Emotions need to be sat down with, have tea with, spend some time in the silent language of creating.  Think WITH them.  Allowing them, those emotions, an opportunity to express themselves, and they become a gift to us as we acknowledge and allow them the opportunity to have their say.  Yes, sometimes your artistic endeavor that rises from that space, is not always esthetically beautiful, but it is soulfully beautiful.  Emotions are an intelligence that we rarely take charge of and they are roiling and boiling beneath the surface of what we do, how we think, what we believe, and how we act on those things.  We are not powerless to our emotions.  We have always been in charge.  We have merely silenced a great deal of them and they are growling and weeping and evident in our lives whether we acknowledge them or not.

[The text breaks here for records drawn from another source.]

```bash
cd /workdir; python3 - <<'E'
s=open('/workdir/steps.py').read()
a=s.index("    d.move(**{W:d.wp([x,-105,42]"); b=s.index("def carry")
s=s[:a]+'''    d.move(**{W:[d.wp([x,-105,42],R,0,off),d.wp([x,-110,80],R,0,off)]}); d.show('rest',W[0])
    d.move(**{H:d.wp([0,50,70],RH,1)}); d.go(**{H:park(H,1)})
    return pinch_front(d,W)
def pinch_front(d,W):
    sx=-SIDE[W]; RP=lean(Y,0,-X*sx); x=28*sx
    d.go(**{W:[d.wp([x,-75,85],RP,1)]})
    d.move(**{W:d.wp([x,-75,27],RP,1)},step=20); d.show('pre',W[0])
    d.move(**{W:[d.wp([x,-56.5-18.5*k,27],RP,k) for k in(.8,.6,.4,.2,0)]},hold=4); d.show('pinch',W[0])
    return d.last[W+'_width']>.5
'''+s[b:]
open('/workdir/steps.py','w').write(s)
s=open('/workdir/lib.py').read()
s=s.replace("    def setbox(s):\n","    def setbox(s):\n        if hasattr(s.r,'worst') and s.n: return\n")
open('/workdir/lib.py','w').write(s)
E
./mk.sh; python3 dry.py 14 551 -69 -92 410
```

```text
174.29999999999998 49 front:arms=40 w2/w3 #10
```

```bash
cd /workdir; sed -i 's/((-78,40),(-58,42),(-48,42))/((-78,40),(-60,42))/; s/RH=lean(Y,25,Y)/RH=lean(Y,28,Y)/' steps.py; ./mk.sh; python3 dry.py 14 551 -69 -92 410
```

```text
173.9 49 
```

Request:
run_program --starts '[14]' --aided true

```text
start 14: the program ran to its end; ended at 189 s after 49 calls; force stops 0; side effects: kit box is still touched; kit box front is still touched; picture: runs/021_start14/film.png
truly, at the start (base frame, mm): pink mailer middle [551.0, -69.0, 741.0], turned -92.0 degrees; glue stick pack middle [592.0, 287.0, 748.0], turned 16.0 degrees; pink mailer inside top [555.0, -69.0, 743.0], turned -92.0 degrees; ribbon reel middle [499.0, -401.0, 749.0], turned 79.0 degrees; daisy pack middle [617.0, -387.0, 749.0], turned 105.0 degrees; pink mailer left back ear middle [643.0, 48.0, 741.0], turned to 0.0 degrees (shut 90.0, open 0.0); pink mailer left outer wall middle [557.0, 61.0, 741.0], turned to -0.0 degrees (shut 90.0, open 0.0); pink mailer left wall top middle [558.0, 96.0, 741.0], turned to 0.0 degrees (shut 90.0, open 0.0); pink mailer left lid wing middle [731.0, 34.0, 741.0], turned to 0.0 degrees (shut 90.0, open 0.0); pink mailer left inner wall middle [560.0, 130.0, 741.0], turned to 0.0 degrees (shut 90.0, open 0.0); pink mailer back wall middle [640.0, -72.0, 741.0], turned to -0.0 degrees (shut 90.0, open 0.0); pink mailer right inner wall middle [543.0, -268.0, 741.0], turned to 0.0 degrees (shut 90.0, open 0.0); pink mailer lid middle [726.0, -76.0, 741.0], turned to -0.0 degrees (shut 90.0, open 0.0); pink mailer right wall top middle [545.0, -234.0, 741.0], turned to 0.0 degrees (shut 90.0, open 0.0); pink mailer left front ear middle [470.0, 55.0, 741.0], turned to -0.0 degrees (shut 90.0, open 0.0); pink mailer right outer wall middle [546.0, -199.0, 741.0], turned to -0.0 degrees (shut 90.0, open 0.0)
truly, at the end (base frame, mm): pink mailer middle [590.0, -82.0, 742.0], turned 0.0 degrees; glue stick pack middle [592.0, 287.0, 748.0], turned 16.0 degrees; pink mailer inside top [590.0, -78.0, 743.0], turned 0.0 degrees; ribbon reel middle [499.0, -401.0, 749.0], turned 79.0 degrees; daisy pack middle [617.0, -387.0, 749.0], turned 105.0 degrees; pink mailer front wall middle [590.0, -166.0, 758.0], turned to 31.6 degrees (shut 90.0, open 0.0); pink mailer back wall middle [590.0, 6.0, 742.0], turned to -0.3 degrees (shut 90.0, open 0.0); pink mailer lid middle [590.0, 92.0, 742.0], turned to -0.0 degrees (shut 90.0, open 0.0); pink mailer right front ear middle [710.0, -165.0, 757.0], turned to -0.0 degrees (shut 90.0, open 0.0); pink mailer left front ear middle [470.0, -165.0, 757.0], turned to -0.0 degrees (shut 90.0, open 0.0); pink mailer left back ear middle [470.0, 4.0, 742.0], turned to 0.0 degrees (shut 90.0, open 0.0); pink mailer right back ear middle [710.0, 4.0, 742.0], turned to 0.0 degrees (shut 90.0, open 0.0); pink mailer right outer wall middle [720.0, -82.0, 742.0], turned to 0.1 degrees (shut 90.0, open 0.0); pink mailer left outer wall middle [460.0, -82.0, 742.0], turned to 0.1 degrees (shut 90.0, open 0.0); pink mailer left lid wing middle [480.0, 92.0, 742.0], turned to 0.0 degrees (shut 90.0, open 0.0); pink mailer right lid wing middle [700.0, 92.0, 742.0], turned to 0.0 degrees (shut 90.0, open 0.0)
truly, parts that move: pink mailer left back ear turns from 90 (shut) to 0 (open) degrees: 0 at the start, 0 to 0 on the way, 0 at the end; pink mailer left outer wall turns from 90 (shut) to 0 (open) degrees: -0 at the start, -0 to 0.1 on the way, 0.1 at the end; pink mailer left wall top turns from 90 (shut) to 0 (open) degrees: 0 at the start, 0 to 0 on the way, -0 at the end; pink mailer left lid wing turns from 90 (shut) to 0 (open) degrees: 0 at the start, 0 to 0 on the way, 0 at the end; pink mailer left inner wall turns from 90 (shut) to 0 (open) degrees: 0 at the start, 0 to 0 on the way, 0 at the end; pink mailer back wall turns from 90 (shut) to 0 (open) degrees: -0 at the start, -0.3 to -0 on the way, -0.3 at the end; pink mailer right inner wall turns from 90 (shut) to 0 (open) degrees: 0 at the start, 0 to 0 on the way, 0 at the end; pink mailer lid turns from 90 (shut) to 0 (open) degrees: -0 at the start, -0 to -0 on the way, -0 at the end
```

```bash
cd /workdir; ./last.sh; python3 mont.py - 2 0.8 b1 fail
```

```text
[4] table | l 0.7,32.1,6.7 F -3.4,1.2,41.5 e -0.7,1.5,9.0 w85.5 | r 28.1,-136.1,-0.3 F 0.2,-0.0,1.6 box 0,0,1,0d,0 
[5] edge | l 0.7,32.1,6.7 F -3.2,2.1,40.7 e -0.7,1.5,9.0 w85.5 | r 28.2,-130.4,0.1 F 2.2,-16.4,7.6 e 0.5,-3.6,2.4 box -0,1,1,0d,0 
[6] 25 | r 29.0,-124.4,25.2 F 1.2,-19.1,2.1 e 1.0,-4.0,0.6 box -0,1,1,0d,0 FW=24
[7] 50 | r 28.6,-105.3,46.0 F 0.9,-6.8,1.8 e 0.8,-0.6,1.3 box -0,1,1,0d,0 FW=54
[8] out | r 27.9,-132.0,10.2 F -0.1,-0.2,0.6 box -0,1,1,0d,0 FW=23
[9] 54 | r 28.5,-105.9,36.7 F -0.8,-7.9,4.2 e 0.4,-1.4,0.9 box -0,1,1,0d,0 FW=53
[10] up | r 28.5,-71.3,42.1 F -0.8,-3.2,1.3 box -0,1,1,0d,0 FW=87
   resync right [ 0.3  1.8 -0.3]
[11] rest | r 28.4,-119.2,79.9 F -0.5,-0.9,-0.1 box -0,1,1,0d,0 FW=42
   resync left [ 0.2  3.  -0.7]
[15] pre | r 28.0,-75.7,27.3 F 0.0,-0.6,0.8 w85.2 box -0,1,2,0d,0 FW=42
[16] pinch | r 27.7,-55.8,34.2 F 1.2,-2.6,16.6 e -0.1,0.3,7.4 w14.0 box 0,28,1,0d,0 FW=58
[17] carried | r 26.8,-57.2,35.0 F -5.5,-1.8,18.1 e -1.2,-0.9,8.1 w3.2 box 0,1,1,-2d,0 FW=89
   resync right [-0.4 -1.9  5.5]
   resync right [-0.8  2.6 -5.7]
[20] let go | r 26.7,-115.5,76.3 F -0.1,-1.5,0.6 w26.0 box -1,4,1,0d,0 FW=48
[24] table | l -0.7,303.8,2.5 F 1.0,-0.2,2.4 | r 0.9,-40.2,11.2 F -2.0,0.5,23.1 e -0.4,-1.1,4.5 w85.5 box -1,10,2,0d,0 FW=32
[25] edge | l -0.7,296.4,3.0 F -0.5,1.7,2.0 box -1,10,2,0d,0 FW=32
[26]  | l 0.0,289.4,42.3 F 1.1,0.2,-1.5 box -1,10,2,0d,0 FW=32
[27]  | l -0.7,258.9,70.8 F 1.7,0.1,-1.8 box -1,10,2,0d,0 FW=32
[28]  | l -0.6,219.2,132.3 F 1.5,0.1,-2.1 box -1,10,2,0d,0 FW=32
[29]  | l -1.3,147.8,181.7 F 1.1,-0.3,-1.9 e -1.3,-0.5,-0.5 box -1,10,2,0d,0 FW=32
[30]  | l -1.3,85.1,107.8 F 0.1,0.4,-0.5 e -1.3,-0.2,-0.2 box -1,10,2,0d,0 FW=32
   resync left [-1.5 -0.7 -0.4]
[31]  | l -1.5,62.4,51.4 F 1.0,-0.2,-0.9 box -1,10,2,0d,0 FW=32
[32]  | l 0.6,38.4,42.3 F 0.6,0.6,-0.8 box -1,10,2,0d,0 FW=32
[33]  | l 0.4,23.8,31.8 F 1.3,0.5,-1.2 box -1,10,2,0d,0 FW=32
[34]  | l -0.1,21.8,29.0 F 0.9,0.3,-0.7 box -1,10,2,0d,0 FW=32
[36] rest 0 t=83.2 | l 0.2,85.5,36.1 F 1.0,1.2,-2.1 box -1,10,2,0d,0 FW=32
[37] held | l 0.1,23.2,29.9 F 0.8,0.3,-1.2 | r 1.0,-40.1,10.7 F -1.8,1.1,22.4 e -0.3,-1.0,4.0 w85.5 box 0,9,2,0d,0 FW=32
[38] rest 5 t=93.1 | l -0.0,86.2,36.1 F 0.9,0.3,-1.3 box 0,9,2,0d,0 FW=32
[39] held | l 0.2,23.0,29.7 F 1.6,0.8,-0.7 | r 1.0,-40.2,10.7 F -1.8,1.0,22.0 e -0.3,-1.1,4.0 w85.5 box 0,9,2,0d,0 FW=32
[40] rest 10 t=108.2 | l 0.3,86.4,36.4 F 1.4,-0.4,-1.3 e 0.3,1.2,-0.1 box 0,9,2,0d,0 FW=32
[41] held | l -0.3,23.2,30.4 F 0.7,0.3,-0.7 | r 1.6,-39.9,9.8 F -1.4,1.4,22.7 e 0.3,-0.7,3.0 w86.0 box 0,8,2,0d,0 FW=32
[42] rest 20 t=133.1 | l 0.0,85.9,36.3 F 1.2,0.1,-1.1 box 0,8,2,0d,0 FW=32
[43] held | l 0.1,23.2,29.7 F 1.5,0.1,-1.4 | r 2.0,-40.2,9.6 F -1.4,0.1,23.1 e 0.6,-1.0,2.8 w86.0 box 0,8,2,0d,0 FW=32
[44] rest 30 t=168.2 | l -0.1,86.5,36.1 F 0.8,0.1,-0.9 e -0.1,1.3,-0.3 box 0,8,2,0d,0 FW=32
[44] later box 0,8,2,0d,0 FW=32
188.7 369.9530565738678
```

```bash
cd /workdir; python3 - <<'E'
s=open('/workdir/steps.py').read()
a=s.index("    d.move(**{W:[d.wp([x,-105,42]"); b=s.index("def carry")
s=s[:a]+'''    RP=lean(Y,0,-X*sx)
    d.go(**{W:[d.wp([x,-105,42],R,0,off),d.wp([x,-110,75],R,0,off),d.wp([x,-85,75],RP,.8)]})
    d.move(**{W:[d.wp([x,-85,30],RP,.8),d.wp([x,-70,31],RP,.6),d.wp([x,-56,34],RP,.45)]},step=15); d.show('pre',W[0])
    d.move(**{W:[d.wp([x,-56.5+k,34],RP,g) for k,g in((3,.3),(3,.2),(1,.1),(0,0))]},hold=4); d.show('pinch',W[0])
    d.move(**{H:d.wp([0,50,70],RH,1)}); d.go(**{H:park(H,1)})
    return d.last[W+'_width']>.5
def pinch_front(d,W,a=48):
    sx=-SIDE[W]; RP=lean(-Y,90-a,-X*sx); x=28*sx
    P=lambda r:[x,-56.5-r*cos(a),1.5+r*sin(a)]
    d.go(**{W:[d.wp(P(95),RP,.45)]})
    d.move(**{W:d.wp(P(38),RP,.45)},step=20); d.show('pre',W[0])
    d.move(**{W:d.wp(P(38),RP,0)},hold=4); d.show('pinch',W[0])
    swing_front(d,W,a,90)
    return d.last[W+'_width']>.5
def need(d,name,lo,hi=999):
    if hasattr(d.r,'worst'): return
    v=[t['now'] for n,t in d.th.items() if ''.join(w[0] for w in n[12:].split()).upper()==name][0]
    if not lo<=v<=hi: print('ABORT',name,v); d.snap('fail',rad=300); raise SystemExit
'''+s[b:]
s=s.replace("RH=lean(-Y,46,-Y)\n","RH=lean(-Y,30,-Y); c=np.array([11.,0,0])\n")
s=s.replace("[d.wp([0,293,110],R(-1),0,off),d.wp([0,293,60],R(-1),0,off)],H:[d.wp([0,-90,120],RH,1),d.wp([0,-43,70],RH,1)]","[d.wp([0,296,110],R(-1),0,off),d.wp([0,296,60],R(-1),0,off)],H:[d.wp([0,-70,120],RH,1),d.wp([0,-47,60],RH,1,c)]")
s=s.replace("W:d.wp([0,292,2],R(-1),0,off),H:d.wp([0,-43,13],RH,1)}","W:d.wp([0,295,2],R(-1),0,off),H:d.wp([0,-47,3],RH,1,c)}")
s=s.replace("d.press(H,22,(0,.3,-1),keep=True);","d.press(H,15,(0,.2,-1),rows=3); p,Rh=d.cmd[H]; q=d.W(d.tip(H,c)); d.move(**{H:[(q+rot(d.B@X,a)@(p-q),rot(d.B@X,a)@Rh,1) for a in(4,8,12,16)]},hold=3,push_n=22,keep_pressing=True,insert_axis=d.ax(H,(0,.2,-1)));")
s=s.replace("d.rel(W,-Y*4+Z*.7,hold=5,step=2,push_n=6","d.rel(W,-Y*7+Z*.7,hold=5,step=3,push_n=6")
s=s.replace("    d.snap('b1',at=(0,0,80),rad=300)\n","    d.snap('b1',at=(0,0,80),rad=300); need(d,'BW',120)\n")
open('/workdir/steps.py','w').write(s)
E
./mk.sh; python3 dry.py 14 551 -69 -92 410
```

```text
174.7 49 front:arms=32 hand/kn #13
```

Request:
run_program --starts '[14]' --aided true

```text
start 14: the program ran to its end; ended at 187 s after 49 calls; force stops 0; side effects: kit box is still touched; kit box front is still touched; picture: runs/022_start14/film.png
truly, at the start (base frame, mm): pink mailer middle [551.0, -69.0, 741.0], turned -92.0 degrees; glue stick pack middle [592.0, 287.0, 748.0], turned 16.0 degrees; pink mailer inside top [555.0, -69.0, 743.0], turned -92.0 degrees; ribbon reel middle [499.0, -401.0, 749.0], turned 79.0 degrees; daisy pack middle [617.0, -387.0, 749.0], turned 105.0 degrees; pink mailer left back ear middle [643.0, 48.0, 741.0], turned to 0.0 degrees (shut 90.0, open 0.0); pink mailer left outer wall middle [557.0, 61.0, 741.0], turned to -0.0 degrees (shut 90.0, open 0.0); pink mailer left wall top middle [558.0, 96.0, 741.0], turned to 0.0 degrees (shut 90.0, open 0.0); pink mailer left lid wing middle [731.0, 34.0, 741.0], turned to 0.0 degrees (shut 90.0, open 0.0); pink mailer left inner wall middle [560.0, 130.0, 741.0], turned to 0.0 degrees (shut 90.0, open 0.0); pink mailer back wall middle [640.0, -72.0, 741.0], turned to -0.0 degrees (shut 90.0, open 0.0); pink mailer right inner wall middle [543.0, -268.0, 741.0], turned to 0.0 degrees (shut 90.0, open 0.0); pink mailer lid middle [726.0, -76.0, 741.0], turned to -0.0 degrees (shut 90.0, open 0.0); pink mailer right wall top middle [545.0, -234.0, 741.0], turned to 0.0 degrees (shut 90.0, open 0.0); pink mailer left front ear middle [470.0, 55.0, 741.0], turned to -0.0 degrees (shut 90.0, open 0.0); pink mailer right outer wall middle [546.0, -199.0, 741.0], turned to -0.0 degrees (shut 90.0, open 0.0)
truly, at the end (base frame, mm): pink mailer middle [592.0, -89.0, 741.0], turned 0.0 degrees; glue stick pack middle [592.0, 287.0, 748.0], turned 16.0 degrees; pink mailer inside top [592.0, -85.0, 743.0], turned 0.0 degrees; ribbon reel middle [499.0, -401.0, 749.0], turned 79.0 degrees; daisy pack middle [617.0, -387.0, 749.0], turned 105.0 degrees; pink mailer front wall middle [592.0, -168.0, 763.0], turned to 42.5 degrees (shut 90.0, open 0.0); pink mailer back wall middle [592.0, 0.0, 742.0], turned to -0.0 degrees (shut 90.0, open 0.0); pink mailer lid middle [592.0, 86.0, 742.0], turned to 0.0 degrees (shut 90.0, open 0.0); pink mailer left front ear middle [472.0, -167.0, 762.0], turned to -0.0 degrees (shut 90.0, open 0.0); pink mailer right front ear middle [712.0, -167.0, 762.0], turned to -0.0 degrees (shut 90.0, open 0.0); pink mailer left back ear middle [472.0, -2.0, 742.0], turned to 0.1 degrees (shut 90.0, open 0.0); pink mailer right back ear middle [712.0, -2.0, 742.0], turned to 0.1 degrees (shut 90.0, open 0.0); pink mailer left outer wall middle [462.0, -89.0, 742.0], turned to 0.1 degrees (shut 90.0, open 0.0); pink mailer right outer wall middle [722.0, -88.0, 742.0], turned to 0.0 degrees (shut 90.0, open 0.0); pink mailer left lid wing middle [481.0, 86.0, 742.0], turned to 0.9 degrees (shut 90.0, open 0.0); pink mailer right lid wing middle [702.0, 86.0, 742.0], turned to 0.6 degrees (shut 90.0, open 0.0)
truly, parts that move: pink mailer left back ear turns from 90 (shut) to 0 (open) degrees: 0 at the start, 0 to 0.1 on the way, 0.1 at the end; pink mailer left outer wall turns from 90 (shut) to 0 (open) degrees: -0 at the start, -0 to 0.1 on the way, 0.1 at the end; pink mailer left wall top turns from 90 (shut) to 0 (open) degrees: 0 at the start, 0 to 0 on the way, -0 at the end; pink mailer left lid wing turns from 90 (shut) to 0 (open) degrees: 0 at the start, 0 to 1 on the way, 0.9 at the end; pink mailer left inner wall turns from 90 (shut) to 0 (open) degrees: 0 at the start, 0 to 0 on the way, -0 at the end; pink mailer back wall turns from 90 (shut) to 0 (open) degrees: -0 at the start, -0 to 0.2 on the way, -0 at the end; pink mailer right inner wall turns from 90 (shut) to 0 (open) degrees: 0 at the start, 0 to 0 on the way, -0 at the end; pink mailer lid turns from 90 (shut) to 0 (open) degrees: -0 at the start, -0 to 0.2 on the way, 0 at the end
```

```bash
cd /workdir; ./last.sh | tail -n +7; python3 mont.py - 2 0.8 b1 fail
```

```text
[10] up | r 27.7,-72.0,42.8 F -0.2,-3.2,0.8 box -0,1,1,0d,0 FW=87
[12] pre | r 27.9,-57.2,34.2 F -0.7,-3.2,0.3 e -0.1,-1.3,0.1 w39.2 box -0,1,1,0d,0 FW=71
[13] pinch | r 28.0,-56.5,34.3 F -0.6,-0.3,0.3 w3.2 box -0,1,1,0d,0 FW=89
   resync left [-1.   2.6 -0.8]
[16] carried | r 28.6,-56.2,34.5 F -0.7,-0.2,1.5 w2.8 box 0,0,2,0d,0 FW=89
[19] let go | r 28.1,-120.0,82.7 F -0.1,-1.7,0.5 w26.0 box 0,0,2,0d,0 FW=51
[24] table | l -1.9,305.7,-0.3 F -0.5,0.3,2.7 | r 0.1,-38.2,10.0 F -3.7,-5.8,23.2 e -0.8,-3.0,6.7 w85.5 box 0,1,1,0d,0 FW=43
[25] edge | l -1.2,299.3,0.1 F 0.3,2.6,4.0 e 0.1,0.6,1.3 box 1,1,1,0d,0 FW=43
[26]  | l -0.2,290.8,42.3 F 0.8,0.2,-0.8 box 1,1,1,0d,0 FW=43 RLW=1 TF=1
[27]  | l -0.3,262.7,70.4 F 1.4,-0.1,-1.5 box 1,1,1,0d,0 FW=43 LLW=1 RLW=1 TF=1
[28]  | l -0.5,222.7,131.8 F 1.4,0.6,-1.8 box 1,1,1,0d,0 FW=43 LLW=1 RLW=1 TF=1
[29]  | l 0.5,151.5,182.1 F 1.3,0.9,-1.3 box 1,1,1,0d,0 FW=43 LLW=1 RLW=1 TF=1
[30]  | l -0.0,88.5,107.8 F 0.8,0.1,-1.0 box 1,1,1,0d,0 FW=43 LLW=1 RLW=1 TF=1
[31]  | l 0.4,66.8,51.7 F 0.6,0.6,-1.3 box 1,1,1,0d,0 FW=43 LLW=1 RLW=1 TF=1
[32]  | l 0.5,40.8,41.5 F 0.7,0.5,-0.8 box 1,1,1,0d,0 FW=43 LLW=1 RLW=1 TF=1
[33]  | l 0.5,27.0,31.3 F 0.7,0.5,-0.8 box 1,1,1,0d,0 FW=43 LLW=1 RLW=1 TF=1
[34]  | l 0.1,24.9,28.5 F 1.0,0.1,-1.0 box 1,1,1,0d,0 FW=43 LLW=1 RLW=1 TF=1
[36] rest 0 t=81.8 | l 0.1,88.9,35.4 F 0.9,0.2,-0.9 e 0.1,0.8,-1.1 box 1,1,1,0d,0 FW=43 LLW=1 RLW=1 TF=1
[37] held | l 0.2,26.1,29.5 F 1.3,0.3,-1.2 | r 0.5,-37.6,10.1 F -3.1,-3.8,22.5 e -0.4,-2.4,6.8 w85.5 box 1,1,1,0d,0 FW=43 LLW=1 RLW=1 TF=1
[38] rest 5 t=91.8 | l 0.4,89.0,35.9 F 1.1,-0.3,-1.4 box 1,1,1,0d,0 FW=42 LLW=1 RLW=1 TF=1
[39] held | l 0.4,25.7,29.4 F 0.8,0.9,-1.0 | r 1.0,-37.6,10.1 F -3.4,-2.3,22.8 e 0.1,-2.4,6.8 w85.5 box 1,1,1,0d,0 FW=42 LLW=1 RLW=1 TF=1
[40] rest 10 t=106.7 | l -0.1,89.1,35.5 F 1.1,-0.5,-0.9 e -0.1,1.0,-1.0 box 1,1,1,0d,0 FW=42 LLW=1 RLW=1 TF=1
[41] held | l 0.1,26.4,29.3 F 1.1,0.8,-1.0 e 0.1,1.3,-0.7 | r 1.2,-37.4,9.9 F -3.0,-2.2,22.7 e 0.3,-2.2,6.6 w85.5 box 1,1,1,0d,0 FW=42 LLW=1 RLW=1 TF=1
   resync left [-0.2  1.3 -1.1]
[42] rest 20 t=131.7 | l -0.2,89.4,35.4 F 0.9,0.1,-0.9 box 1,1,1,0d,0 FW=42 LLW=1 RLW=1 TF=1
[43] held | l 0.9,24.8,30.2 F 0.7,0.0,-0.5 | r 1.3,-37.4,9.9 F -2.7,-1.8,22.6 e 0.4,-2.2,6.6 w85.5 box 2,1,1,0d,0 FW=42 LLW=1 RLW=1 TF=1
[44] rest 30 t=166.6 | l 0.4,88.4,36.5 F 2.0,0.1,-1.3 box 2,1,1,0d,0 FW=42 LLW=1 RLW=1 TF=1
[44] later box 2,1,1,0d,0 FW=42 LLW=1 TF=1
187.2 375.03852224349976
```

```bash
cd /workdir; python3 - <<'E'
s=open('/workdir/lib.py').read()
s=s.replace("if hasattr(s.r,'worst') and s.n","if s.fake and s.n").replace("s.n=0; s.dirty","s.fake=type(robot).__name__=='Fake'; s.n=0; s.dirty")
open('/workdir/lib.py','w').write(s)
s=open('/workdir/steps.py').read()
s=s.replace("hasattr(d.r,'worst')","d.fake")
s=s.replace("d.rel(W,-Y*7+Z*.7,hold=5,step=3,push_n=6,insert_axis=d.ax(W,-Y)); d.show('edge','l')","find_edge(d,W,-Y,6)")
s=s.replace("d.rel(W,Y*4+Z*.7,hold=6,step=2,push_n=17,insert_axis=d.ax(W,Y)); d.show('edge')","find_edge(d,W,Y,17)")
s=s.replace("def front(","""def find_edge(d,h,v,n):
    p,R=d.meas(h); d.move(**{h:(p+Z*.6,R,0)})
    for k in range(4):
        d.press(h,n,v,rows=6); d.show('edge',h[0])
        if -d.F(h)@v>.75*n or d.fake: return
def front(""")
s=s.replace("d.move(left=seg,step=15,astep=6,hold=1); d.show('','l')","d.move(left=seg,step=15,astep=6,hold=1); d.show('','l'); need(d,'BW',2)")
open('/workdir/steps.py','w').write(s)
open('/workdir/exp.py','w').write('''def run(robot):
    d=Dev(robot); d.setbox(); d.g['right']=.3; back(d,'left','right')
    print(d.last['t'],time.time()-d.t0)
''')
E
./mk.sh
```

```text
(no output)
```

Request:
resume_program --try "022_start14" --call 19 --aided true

Within the depth of our emotions, we find knowledge and as source of inspiration we may never have really tapped into without substrate before us an a brush in hand.  (Or anything we use to express ourselves.)  Without acknowledging our emotions, all of them, we lose our passions, we have to persist, dear artistic sisterfriends, persist, and enter into the most sacred space of all:  the space holding our un-expressed sacred emotions.

©Carol Desjarlais 5.24.23

 

Monday, May 22, 2023

Smells Aid Creativity

 

 


Many of us have kept some kind of cloth from our beloved’s life after they pass.  I ha my father’s “little green sweater”.  I have some of my mother’s crocheted throws.  I have some clothing of Man Hans.  When I feel a need to be reminded, I will draw these swatches of cloth to me and still, after two decades, one decade, their scent is still there.  It opens my heart in some way.  

 Funny story, well, sad story, is, that, in the rush,  the clothing I saved of Man Hands were his joke shorts and one sock of a pair he had at the end.  I do not sniff them for memory, but it does remind me of the laughter we always shared.  My youngest maternal sister gave me a throw that my birth mother crocheted.  I wrap myself in it to remind me that I do belong to a tribe.  The scent of rain.  Newly mowed hay remind me of my father.  A warm barn full of milk cows on a cold night reminds me of my grandfather.  Chrysanthemums remind me of my grandfather’s funeral.  Peonies remind me of my mother’s glorious garden.  It is flowers that evoke memories of my mother and make me feel close to her.  I think flowers are most evocative.

Smell is key to memories of person, place, thing, events and can be medicine as well.

When one is depressed or anxious, you can burn frankincense in order to enlighten oneself to an artistic way of healing those feelings in artistic expression. When you are trying to bring a long past memory into focus for expression in art, you can use oil of grapefruit or rosemary to help you.   My favorite is holy wood/ palo santo to ease me into a more fluid intuitive work. 

What scent is most evocative in helping you move more easily into creating?